After a hearty breakfast (2 eggs over easy with hot sauce over sausage gravy on biscuits and a coffee) at the Daily Grind in Adams, and completing my usual Saturday morning errands, I drove over the mountain to Pelham Lake in Rowe.
Arriving a little after 10 AM, and being the only one there, I headed out toward the Town Beach.
The weather was sunny, blue skies, and temps around 31 degrees, with just a bit of wind.
The surface of the Lake was skating rink smooth, and when I chopped out some old holes, found there was 14 inches of ice.
After setting up my gear (tip ups and a dead stick baited with shiners, and a hali jig baited with a night crawler segment), I squeezed in a bit of ice skating before the temps warmed just enough to make the surface of the ice soft.
As the day went on, the top layer of ice turned to an odd slush - - about 2/3 ice crystals and 1/3 water - - so that, as I walked across it, I both left foot prints and could hear the tinkle of the ice crystals skittering across the surface ahead of me.

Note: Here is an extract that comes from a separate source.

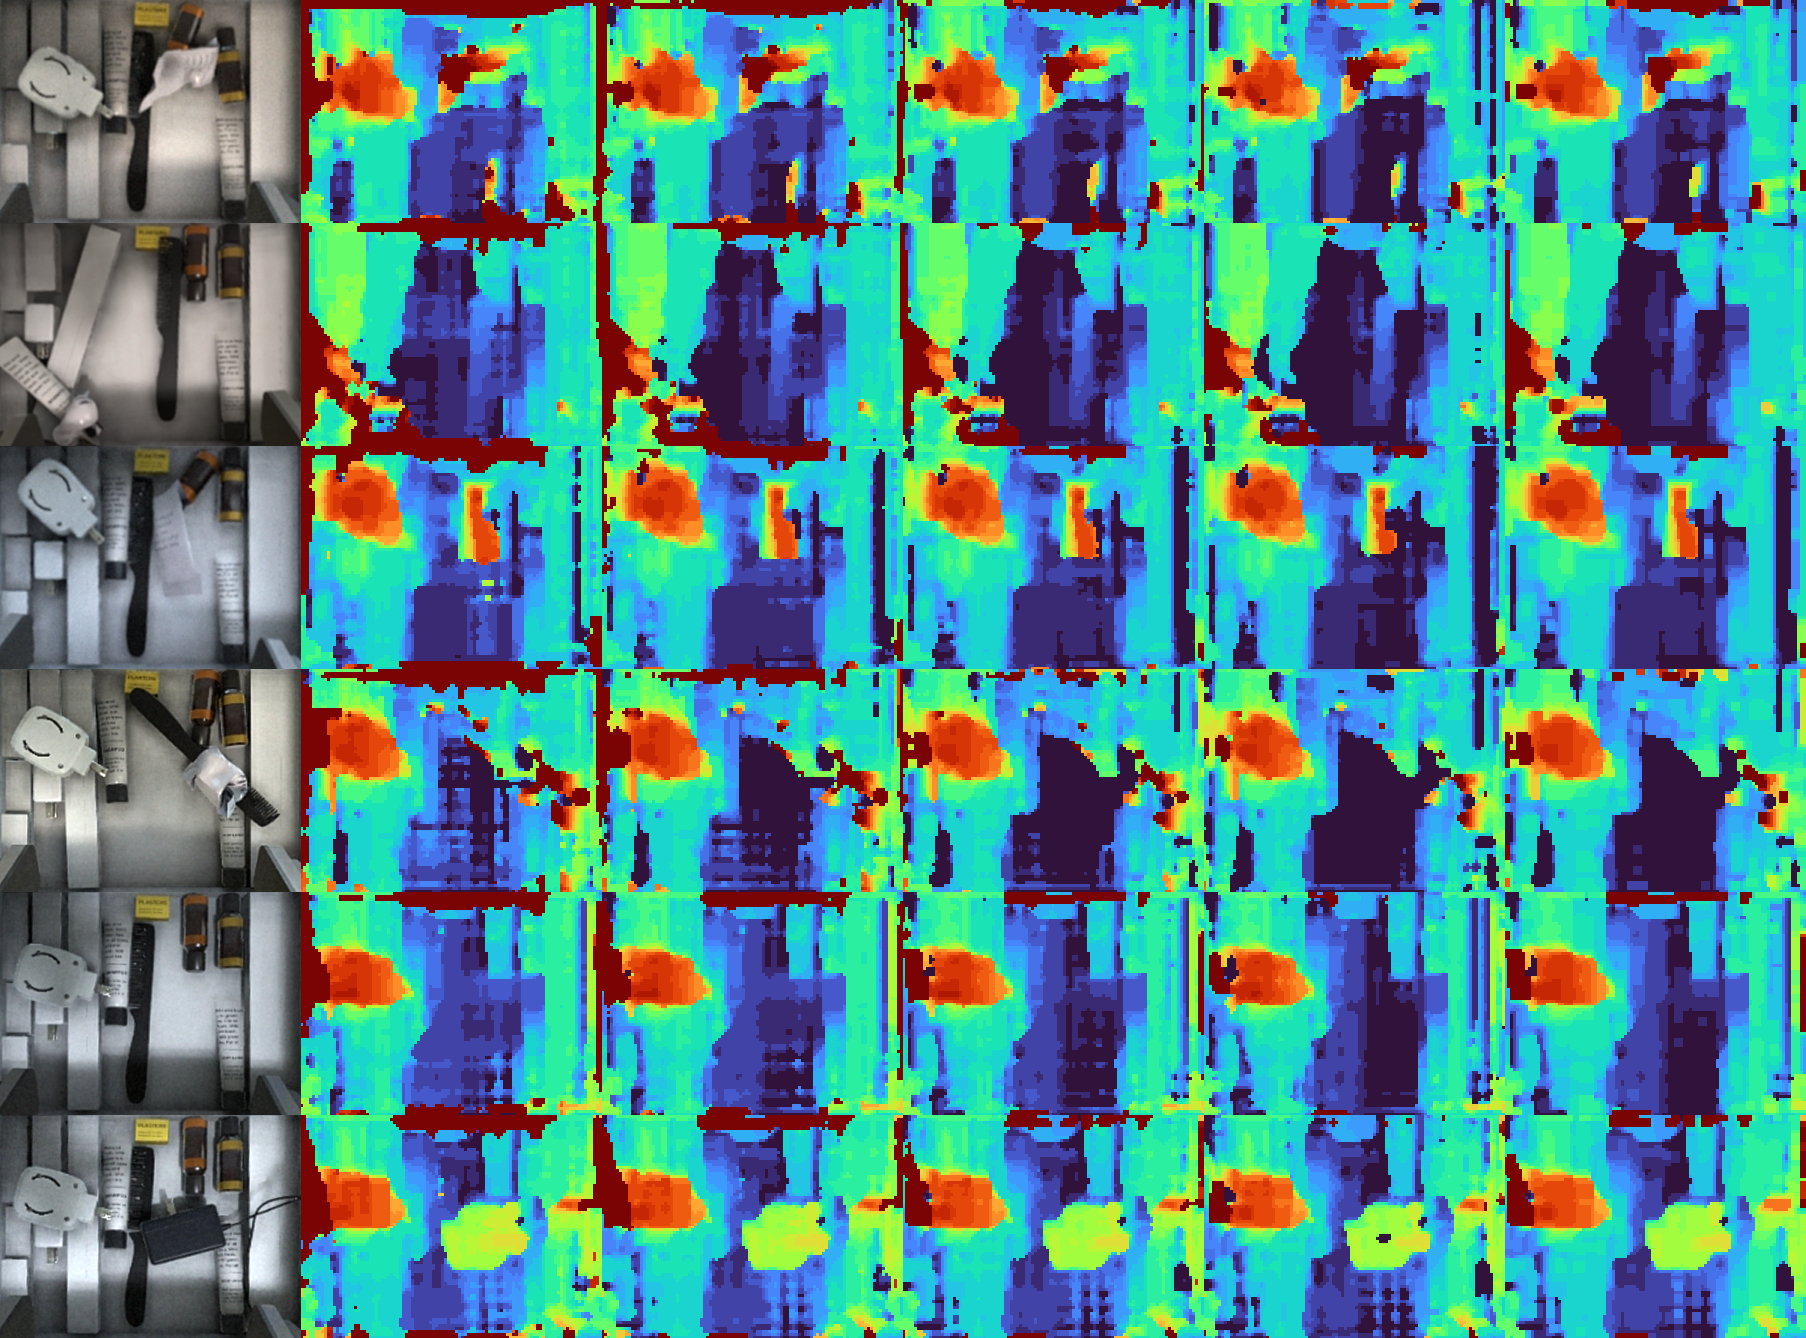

I also read the newspaper while eating my lunch of an apple, trail mix and a nip bottle of homemade red wine.
I ended up catching eight pickerel - - ranging from a 9" pygmy to a 19" pachyderm - - on my tip ups and dead stick.
But my favorite fish of the day was an 18' pickerel that I reeled in after it slammed my jig stick.
Around 2 PM, a local by the name of Ron A joined me on the Lake, and drilled some holes near the dam, so I walked out and chatted with him for a little while.
Around 3:45 PM (by which time my car thermometer read 46 degrees, but it didn't feel that warm because the wind had picked up), I left and drove back over the mountain.
I still had a half dozen shiners that I wanted to save for tomorrow, but stopped at Fish Pond in North Adams to see how the ice was holding up.
Much to my surprise, there was still 10 inches of ice, so I decided to do a bit of fishing with jig rod, dead stick and tip ups, all baited with night crawler segments.
There was one other fisherman on the ice - - Nat McBean (who showed me a photo of an 18" or 19" pickerel that he'd landed near the Camp Beach earlier in the day) - - and we shot the breeze as we fished.
Unfortunately, however, none of the fishies in Fish Pond wanted to play, and I did not have a single flag on my tip ups or strike on my jig or dead stick.
Nat headed home around 5:30 PM, and I departed a half hour or so later.